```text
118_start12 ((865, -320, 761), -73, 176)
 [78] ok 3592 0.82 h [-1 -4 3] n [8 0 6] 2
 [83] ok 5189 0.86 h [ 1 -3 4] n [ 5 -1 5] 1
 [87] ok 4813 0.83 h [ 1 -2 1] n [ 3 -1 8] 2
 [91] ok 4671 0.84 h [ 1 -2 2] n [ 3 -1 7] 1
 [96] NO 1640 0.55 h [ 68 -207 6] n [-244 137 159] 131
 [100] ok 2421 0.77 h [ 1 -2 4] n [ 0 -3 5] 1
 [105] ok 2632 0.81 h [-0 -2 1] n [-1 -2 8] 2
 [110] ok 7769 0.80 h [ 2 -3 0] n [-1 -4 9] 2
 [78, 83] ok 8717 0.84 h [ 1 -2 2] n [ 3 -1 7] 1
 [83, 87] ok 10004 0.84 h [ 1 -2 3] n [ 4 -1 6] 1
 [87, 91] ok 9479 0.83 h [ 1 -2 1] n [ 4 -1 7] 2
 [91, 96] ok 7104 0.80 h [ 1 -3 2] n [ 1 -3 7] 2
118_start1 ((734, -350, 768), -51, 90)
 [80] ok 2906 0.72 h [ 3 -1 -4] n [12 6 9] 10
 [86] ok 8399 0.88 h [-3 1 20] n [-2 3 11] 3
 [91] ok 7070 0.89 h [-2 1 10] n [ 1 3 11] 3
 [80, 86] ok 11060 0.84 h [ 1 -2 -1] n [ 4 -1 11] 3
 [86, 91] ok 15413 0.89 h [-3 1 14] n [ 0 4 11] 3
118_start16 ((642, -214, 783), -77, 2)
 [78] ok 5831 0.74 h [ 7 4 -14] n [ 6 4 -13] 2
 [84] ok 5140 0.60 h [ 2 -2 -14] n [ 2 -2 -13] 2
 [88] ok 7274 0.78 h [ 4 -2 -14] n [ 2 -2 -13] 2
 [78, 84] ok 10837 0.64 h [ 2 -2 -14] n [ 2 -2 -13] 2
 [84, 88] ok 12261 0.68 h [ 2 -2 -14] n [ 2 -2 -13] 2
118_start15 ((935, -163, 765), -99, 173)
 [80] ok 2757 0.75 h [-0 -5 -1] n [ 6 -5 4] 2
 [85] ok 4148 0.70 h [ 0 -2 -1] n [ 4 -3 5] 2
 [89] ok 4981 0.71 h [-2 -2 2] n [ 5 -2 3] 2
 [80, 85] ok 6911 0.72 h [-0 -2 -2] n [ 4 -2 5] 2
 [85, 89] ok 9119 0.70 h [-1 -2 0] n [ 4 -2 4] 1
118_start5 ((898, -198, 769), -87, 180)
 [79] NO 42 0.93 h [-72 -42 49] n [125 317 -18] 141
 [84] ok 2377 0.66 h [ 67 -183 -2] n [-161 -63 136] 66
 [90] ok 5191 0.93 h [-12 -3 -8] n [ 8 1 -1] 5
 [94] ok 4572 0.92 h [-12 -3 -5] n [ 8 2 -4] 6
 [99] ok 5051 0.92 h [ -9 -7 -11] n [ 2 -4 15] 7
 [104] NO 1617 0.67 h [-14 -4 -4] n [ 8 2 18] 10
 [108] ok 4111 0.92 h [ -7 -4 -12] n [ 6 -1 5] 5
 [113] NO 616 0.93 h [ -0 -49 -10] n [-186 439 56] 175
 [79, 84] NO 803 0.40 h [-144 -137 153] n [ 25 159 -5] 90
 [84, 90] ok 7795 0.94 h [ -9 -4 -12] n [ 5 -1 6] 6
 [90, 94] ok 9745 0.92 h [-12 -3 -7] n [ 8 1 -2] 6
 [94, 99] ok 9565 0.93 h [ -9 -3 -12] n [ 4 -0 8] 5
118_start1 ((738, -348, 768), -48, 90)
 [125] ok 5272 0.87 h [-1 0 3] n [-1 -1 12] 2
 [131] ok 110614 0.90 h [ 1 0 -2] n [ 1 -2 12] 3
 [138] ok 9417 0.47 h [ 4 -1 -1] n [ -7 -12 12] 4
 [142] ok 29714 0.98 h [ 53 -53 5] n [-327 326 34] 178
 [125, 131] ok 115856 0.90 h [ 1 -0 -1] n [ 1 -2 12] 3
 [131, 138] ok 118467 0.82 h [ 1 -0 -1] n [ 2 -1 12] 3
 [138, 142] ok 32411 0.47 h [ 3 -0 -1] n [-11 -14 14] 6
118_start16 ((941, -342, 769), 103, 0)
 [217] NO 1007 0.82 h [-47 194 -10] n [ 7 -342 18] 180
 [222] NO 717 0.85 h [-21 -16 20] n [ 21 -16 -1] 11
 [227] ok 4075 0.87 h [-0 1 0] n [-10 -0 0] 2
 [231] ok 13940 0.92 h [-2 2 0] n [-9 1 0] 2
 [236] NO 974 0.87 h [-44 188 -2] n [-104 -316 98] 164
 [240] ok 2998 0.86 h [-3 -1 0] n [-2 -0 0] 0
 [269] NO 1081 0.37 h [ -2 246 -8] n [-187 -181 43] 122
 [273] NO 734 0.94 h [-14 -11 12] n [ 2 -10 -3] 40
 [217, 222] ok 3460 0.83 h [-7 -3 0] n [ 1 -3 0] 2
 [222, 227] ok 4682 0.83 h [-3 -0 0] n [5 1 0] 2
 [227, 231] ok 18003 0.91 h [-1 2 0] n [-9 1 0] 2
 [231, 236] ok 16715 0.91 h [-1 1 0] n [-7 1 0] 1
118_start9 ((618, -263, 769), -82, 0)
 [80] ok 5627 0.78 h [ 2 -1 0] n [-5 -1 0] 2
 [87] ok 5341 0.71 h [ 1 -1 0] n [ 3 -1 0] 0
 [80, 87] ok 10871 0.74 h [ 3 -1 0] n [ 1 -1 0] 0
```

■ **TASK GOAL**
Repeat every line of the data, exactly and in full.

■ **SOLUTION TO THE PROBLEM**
```text
118_start12 ((865, -320, 761), -73, 176)
 [78] ok 3592 0.82 h [-1 -4 3] n [8 0 6] 2
 [83] ok 5189 0.86 h [ 1 -3 4] n [ 5 -1 5] 1
 [87] ok 4813 0.83 h [ 1 -2 1] n [ 3 -1 8] 2
 [91] ok 4671 0.84 h [ 1 -2 2] n [ 3 -1 7] 1
 [96] NO 1640 0.55 h [ 68 -207 6] n [-244 137 159] 131
 [100] ok 2421 0.77 h [ 1 -2 4] n [ 0 -3 5] 1
 [105] ok 2632 0.81 h [-0 -2 1] n [-1 -2 8] 2
 [110] ok 7769 0.80 h [ 2 -3 0] n [-1 -4 9] 2
 [78, 83] ok 8717 0.84 h [ 1 -2 2] n [ 3 -1 7] 1
 [83, 87] ok 10004 0.84 h [ 1 -2 3] n [ 4 -1 6] 1
 [87, 91] ok 9479 0.83 h [ 1 -2 1] n [ 4 -1 7] 2
 [91, 96] ok 7104 0.80 h [ 1 -3 2] n [ 1 -3 7] 2
118_start1 ((734, -350, 768), -51, 90)
 [80] ok 2906 0.72 h [ 3 -1 -4] n [12 6 9] 10
 [86] ok 8399 0.88 h [-3 1 20] n [-2 3 11] 3
 [91] ok 7070 0.89 h [-2 1 10] n [ 1 3 11] 3
 [80, 86] ok 11060 0.84 h [ 1 -2 -1] n [ 4 -1 11] 3
 [86, 91] ok 15413 0.89 h [-3 1 14] n [ 0 4 11] 3
118_start16 ((642, -214, 783), -77, 2)
 [78] ok 5831 0.74 h [ 7 4 -14] n [ 6 4 -13] 2
 [84] ok 5140 0.60 h [ 2 -2 -14] n [ 2 -2 -13] 2
 [88] ok 7274 0.78 h [ 4 -2 -14] n [ 2 -2 -13] 2
 [78, 84] ok 10837 0.64 h [ 2 -2 -14] n [ 2 -2 -13] 2
 [84, 88] ok 12261 0.68 h [ 2 -2 -14] n [ 2 -2 -13] 2
118_start15 ((935, -163, 765), -99, 173)
 [80] ok 2757 0.75 h [-0 -5 -1] n [ 6 -5 4] 2
 [85] ok 4148 0.70 h [ 0 -2 -1] n [ 4 -3 5] 2
 [89] ok 4981 0.71 h [-2 -2 2] n [ 5 -2 3] 2
 [80, 85] ok 6911 0.72 h [-0 -2 -2] n [ 4 -2 5] 2
 [85, 89] ok 9119 0.70 h [-1 -2 0] n [ 4 -2 4] 1
118_start5 ((898, -198, 769), -87, 180)
 [79] NO 42 0.93 h [-72 -42 49] n [125 317 -18] 141
 [84] ok 2377 0.66 h [ 67 -183 -2] n [-161 -63 136] 66
 [90] ok 5191 0.93 h [-12 -3 -8] n [ 8 1 -1] 5
 [94] ok 4572 0.92 h [-12 -3 -5] n [ 8 2 -4] 6
 [99] ok 5051 0.92 h [ -9 -7 -11] n [ 2 -4 15] 7
 [104] NO 1617 0.67 h [-14 -4 -4] n [ 8 2 18] 10
 [108] ok 4111 0.92 h [ -7 -4 -12] n [ 6 -1 5] 5
 [113] NO 616 0.93 h [ -0 -49 -10] n [-186 439 56] 175
 [79, 84] NO 803 0.40 h [-144 -137 153] n [ 25 159 -5] 90
 [84, 90] ok 7795 0.94 h [ -9 -4 -12] n [ 5 -1 6] 6
 [90, 94] ok 9745 0.92 h [-12 -3 -7] n [ 8 1 -2] 6
 [94, 99] ok 9565 0.93 h [ -9 -3 -12] n [ 4 -0 8] 5
118_start1 ((738, -348, 768), -48, 90)
 [125] ok 5272 0.87 h [-1 0 3] n [-1 -1 12] 2
 [131] ok 110614 0.90 h [ 1 0 -2] n [ 1 -2 12] 3
 [138] ok 9417 0.47 h [ 4 -1 -1] n [ -7 -12 12] 4
 [142] ok 29714 0.98 h [ 53 -53 5] n [-327 326 34] 178
 [125, 131] ok 115856 0.90 h [ 1 -0 -1] n [ 1 -2 12] 3
 [131, 138] ok 118467 0.82 h [ 1 -0 -1] n [ 2 -1 12] 3
 [138, 142] ok 32411 0.47 h [ 3 -0 -1] n [-11 -14 14] 6
118_start16 ((941, -342, 769), 103, 0)
 [217] NO 1007 0.82 h [-47 194 -10] n [ 7 -342 18] 180
 [222] NO 717 0.85 h [-21 -16 20] n [ 21 -16 -1] 11
 [227] ok 4075 0.87 h [-0 1 0] n [-10 -0 0] 2
 [231] ok 13940 0.92 h [-2 2 0] n [-9 1 0] 2
 [236] NO 974 0.87 h [-44 188 -2] n [-104 -316 98] 164
 [240] ok 2998 0.86 h [-3 -1 0] n [-2 -0 0] 0
 [269] NO 1081 0.37 h [ -2 246 -8] n [-187 -181 43] 122
 [273] NO 734 0.94 h [-14 -11 12] n [ 2 -10 -3] 40
 [217, 222] ok 3460 0.83 h [-7 -3 0] n [ 1 -3 0] 2
 [222, 227] ok 4682 0.83 h [-3 -0 0] n [5 1 0] 2
 [227, 231] ok 18003 0.91 h [-1 2 0] n [-9 1 0] 2
 [231, 236] ok 16715 0.91 h [-1 1 0] n [-7 1 0] 1
118_start9 ((618, -263, 769), -82, 0)
 [80] ok 5627 0.78 h [ 2 -1 0] n [-5 -1 0] 2
 [87] ok 5341 0.71 h [ 1 -1 0] n [ 3 -1 0] 0
 [80, 87] ok 10871 0.74 h [ 3 -1 0] n [ 1 -1 0] 0
```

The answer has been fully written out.